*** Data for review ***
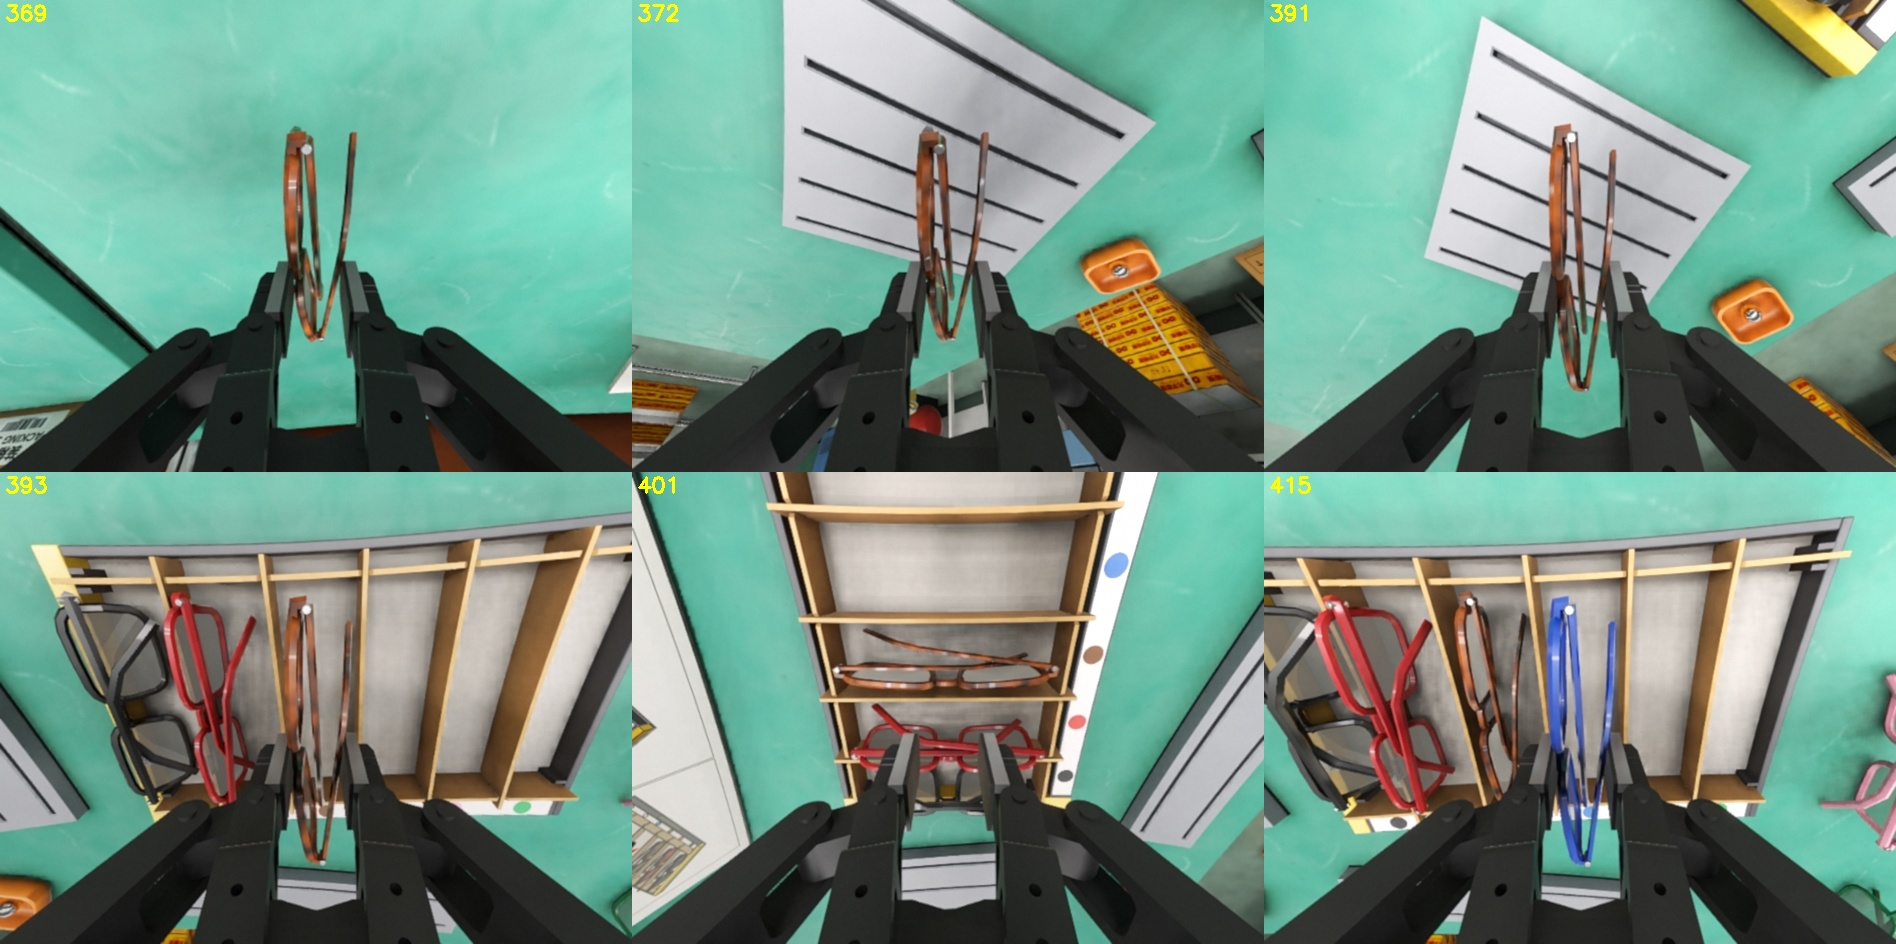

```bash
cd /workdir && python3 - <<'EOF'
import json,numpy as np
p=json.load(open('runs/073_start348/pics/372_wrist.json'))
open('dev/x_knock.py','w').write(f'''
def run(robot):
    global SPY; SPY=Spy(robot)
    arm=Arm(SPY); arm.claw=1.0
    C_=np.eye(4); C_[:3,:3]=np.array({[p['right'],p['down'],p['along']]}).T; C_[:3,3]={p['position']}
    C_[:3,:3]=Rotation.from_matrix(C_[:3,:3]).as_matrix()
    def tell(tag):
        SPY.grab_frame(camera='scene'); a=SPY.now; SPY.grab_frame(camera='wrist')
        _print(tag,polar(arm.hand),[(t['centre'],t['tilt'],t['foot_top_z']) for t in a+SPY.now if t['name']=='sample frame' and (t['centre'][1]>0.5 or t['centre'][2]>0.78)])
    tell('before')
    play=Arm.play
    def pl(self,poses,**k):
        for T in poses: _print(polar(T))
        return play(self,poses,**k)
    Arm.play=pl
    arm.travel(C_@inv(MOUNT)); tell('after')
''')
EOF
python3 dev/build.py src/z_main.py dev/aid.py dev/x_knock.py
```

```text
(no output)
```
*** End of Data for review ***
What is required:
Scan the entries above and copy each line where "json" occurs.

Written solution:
import json,numpy as np
p=json.load(open('runs/073_start348/pics/372_wrist.json'))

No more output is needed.